The academic community has shown increasing interest in the mechanisms by which tumor cells tolerate CIN. Recently, several groups have identified, through genetic screens, a number of genes and some cellular activities that are indispensable for tumor cells with high levels of CIN and whose absence is lethal. One of them is the kinesin Kif18a, which plays a role during mitosis, during chromosome movement. For cancer cells with CIN, the Kif18a protein is essential for cell division, but not for cancer cells without CIN. Interestingly, if a mouse lacks a functional Kif18a protein, it can still survive, but exhibits only minor defects. This kinesin could then potentially be a safe and effective therapeutic target. There is now a phase I clinical trial testing the efficacy of Kif18a inhibitors in patients with advanced cancer.

Several other groups are exploring alternative therapeutic strategies, namely, inhibition of targets that allow tumor cells to overcome chronic inflammation. For example, the ENPP1 protein, which was initially identified by Timothy Mitchison at Harvard Medical School and Lingyin Li at Stanford University (also at Harvard at the time), was later found by our group to be selectively upregulated in chromosomally unstable cancer cells. The degradation of extracellular cGAMP prevents immune cells from detecting cancer cells. cGAMP degradation also produces adenosine, which in turn exacerbates immune disorders and promotes cancer cell migration. We are impressed by the ability of cancer cells to turn enemies into friends and to appropriate the protective mechanisms of the immune system for their own use.

Volastra researchers are continuing to develop a deeper understanding of the biological mechanisms of CIN, which, combined with computational and genetic screening approaches, is slowly leading to the discovery of a number of cancer treatment strategies. The current top drug candidate targets the process of microtubule binding to chromosomes, which selectively kills chromosomally unstable cancer cells without injuring other cells.
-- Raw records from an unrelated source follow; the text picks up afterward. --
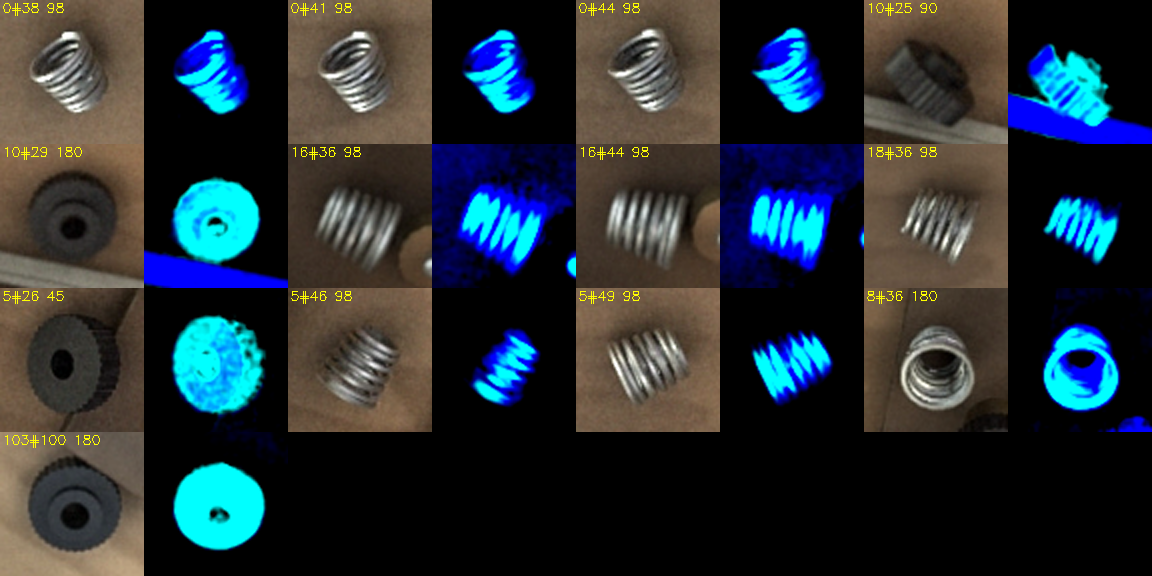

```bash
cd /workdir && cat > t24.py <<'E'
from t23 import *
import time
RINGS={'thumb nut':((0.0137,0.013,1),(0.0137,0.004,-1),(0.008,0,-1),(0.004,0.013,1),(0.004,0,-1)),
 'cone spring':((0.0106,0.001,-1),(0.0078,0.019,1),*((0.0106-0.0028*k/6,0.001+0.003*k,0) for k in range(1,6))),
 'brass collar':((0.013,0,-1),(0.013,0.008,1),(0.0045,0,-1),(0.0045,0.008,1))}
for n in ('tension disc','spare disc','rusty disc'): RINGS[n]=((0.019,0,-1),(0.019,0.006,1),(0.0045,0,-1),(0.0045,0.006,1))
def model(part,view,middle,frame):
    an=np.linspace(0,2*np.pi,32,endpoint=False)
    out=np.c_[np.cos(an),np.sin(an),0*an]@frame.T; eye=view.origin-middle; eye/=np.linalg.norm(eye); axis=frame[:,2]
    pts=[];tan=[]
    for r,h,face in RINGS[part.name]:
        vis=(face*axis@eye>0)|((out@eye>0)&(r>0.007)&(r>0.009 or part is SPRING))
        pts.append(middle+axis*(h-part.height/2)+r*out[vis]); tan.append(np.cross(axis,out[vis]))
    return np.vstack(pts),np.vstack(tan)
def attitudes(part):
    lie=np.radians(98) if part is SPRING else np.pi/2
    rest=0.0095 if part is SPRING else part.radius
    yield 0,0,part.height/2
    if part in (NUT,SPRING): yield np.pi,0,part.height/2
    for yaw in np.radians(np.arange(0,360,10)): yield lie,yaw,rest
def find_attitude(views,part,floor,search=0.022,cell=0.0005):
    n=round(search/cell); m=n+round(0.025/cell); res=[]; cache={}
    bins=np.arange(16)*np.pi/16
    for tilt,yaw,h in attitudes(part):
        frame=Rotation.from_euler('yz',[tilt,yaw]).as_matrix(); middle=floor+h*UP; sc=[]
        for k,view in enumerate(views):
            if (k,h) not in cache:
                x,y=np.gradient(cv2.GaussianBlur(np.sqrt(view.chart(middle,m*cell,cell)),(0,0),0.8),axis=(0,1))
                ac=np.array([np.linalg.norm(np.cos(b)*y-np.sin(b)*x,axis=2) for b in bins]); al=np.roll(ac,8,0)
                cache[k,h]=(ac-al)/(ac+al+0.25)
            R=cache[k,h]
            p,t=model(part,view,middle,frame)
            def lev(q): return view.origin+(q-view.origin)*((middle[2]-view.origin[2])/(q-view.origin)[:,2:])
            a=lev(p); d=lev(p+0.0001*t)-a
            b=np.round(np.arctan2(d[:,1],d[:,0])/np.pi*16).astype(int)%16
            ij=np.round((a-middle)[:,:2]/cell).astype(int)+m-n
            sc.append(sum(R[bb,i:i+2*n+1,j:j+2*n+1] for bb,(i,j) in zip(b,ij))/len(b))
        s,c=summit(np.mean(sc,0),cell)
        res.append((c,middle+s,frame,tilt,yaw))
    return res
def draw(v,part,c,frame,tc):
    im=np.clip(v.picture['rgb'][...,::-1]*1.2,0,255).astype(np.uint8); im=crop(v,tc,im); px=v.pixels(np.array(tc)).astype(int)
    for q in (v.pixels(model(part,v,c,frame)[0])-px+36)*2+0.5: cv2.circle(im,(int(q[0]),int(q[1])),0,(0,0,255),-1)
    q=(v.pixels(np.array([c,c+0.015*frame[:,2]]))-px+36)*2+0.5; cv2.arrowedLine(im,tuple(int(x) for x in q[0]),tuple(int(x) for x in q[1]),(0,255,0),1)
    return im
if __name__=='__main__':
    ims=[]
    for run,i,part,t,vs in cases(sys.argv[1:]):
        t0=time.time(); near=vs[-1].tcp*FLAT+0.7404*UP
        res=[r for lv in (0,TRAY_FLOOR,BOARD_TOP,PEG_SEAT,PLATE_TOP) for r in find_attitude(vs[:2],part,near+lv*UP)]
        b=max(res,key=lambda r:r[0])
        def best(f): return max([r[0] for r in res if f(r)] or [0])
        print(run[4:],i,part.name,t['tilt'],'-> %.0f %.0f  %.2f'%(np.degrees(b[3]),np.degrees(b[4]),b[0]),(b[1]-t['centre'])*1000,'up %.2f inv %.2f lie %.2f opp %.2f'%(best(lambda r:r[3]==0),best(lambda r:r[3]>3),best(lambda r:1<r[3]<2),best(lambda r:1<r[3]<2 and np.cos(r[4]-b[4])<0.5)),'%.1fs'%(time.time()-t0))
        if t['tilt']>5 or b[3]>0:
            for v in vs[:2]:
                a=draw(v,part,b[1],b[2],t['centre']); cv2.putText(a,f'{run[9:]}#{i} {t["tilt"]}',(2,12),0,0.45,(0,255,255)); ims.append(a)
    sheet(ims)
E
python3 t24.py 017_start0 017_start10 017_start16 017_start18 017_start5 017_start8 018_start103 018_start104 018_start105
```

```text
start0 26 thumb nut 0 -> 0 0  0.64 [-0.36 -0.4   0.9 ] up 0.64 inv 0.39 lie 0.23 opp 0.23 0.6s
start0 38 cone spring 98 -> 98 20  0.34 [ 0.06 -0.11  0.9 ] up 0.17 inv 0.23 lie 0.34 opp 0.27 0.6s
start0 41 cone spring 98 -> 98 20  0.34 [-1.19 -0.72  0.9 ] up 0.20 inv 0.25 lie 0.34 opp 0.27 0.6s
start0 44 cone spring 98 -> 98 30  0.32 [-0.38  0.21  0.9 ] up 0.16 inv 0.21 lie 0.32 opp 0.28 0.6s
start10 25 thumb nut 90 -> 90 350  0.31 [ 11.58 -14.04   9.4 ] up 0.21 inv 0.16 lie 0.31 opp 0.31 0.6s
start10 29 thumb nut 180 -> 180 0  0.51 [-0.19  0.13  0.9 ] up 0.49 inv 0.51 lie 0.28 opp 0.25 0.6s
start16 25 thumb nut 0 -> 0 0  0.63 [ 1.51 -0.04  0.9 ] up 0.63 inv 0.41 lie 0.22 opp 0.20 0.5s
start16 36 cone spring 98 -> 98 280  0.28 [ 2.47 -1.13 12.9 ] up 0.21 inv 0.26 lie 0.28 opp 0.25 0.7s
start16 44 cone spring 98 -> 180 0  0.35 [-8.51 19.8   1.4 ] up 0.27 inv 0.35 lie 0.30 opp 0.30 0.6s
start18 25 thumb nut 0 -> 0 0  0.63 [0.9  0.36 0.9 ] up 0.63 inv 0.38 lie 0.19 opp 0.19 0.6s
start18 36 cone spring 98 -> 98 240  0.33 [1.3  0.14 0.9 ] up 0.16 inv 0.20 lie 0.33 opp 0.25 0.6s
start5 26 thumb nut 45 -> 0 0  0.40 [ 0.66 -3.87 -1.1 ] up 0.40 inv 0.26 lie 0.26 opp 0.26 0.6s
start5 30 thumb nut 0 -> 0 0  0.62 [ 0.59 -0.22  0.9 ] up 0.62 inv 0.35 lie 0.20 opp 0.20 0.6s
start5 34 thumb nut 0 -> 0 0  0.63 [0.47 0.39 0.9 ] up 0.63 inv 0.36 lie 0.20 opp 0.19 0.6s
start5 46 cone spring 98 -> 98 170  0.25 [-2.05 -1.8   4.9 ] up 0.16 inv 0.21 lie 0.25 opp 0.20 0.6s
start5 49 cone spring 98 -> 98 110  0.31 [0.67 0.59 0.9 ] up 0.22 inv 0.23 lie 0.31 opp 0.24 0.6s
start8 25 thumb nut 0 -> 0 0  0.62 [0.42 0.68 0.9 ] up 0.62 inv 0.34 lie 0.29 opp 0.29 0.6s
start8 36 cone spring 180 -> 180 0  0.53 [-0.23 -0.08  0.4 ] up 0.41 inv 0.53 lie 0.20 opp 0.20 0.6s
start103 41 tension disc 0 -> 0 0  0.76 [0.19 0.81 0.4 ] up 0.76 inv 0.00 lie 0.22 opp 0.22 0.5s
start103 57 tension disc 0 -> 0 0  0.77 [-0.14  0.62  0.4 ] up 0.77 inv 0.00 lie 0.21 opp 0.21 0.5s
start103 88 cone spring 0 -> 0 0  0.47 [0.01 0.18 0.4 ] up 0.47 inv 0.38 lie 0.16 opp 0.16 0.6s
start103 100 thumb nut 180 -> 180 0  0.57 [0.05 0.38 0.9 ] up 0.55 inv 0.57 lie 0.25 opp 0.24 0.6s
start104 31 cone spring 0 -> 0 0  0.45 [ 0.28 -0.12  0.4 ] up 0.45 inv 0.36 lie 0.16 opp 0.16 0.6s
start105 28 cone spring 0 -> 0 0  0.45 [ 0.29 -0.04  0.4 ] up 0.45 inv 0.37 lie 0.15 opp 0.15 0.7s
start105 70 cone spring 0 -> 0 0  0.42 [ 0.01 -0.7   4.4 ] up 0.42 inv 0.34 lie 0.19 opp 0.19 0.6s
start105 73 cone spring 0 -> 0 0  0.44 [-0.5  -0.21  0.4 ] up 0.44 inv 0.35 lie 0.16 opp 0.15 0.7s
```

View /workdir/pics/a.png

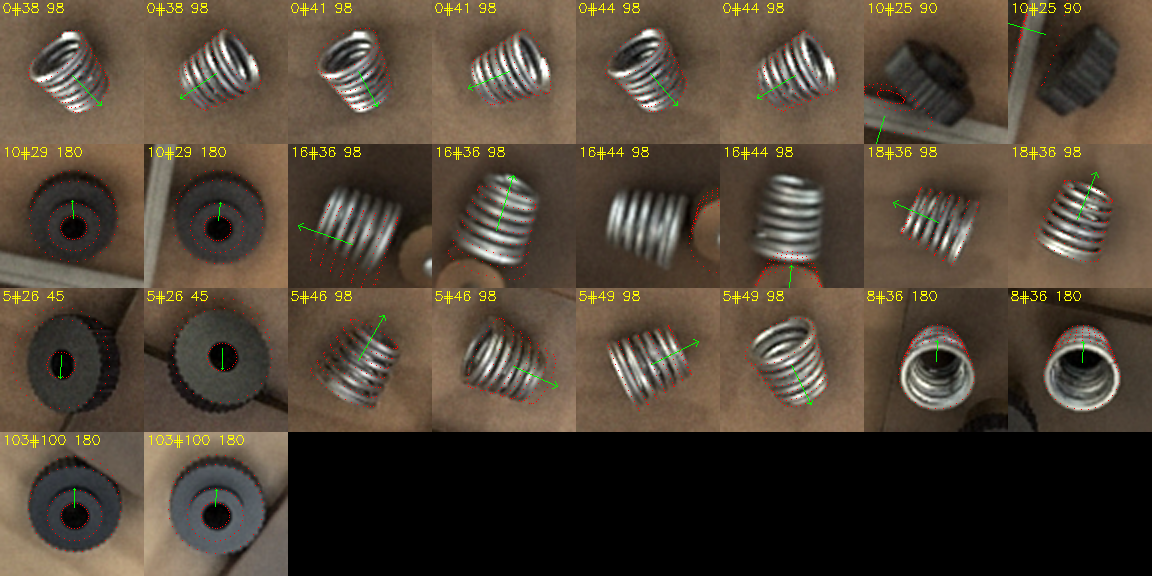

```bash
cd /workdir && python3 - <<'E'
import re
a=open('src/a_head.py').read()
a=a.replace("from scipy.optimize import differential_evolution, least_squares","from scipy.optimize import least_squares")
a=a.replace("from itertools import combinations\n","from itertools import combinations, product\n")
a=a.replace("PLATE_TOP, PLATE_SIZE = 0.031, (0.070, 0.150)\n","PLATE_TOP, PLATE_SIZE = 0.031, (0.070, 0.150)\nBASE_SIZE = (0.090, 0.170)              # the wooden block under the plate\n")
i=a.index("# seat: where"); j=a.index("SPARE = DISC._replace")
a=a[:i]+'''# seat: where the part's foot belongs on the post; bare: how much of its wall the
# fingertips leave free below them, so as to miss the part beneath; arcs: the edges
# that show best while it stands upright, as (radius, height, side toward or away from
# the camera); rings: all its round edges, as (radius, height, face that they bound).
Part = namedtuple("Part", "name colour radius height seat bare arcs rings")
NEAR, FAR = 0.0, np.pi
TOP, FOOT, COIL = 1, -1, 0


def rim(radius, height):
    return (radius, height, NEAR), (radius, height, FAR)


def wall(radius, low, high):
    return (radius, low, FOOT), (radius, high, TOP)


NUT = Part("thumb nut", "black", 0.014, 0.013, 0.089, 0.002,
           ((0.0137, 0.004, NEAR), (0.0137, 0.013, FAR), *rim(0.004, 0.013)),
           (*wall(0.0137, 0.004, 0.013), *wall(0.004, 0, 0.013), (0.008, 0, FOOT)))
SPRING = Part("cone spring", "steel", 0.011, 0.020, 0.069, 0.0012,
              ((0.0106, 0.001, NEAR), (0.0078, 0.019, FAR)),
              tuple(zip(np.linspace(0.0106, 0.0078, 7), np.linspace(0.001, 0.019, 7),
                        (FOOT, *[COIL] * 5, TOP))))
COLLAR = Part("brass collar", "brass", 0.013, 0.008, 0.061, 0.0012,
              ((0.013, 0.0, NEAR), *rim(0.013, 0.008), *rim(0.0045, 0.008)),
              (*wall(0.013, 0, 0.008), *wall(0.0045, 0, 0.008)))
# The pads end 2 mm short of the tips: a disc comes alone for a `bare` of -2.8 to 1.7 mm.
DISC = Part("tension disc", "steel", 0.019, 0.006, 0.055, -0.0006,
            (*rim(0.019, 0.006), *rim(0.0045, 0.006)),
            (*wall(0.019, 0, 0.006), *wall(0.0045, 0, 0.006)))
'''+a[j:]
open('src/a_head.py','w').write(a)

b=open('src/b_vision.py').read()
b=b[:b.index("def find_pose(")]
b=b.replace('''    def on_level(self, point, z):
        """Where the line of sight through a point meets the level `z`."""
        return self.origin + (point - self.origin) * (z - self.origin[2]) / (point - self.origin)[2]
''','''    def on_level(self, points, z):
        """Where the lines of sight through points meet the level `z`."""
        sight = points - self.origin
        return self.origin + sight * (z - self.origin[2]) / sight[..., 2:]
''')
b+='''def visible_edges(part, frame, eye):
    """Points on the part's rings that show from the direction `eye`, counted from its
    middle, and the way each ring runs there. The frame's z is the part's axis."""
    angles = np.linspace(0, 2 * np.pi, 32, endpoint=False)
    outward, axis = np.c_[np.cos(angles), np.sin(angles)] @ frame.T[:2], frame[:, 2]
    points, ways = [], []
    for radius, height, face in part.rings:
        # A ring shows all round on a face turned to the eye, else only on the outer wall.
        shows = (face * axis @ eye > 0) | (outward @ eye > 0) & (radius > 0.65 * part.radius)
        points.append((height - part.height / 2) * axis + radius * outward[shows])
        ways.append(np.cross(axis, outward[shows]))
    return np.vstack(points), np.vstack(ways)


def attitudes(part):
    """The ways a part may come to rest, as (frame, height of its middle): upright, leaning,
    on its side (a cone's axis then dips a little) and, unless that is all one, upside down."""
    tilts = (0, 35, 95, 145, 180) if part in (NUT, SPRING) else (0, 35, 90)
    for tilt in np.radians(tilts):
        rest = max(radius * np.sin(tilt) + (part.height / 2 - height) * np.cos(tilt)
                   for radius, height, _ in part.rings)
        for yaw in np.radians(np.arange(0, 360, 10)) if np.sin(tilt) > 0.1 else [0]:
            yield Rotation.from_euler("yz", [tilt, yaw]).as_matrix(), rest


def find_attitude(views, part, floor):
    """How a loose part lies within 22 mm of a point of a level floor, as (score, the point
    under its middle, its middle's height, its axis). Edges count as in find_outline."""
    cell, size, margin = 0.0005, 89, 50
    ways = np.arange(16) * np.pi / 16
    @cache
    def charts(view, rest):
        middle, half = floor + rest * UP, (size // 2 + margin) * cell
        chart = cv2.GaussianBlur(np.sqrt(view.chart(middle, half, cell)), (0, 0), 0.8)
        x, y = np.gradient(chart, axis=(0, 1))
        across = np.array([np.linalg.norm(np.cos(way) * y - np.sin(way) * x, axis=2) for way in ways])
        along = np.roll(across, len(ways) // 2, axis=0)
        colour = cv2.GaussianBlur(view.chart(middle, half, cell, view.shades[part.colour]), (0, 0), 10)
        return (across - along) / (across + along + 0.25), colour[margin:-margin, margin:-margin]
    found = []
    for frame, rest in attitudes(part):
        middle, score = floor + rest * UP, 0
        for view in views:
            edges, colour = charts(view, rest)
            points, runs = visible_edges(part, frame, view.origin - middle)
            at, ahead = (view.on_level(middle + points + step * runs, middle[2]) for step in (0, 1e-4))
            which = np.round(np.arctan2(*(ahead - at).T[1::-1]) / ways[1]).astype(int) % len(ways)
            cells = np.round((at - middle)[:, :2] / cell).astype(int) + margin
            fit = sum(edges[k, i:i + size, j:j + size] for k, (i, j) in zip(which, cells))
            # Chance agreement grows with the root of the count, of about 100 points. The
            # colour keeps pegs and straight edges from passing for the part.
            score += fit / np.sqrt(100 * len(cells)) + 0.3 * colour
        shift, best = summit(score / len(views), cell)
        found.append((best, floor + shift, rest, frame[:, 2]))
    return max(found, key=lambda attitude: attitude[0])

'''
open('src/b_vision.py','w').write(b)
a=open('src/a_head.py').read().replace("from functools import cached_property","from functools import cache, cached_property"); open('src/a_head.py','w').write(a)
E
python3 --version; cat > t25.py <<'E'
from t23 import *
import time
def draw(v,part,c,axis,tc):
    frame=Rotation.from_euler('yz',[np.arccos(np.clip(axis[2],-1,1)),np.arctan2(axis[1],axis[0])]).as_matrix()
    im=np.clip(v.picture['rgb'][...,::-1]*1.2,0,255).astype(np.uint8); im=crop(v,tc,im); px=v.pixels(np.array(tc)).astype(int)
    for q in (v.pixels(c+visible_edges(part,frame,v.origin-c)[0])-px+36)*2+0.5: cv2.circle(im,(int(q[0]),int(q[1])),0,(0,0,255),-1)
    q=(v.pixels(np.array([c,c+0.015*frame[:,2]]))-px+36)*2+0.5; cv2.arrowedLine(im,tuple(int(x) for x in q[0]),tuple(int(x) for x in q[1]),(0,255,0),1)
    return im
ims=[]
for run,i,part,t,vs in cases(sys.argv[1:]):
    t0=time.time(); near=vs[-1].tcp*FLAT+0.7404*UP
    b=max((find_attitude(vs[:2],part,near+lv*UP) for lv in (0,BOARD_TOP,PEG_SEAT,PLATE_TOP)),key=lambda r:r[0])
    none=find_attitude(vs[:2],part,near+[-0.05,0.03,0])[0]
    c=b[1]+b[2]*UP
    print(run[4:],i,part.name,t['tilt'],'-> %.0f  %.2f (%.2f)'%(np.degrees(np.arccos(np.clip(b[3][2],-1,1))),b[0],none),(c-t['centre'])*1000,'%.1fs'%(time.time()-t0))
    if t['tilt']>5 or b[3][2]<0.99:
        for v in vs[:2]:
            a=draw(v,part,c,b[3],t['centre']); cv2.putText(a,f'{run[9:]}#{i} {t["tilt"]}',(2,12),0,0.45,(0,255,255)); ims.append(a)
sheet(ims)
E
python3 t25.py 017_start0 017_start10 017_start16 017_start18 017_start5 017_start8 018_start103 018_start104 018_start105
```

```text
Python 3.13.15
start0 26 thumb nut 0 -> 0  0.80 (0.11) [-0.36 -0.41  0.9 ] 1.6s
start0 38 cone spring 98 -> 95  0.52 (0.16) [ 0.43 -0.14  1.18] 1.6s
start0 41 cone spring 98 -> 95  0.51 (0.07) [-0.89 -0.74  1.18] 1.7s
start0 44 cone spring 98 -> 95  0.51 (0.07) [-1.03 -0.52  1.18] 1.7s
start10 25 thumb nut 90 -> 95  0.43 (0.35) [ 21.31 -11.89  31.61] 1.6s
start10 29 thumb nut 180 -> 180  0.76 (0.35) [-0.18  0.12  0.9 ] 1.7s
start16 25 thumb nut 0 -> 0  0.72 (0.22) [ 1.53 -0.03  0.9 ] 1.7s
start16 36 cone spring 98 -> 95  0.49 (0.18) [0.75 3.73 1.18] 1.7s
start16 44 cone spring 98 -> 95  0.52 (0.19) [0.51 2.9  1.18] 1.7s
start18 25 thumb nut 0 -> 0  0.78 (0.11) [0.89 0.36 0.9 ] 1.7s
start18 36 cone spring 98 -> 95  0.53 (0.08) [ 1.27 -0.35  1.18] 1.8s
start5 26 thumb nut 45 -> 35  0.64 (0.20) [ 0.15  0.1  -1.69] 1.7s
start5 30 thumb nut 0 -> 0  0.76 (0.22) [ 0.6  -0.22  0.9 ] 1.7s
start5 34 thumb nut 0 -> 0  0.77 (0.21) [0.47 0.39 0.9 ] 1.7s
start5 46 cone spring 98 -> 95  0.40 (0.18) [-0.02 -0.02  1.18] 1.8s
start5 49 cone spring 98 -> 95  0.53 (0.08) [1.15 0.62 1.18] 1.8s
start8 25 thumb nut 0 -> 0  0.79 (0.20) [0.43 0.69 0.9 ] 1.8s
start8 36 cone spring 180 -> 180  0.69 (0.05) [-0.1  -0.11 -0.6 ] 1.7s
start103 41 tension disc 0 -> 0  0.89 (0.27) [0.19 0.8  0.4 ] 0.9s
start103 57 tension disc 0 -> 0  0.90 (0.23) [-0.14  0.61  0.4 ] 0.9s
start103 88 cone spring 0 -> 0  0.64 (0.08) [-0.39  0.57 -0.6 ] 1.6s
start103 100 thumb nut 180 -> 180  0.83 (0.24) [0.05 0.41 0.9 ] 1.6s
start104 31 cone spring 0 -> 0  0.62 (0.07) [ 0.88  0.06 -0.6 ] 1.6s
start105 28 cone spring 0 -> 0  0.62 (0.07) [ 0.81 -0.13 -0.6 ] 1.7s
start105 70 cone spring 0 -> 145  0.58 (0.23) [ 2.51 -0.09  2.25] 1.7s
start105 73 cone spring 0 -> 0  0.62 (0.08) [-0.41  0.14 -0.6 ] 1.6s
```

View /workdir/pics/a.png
The drug is scheduled to be advanced to clinical trials in 2023. Other therapeutic strategies we are exploring include regulating spindle formation, altering the organization of chromosomes during cytokinesis, and harnessing the CIN-driven inflammatory response to fight cancer.

CIN is an attractive drug target because only cancer cells exhibit chromosomal instability, and then treatment for CIN can do no wrong - the holy grail of cancer therapy. The Holy Grail of cancer therapy. Over the past decade or so, the fields of cell biology, genomics, and cancer biology have become progressively intertwined, with interdisciplinary research approaches and collaborations between academia and industry leading to new discoveries. The ultimate goal of all this is to serve patients - like my patient whose tumor has metastasized to the brain, and others for whom the available treatment options are very limited.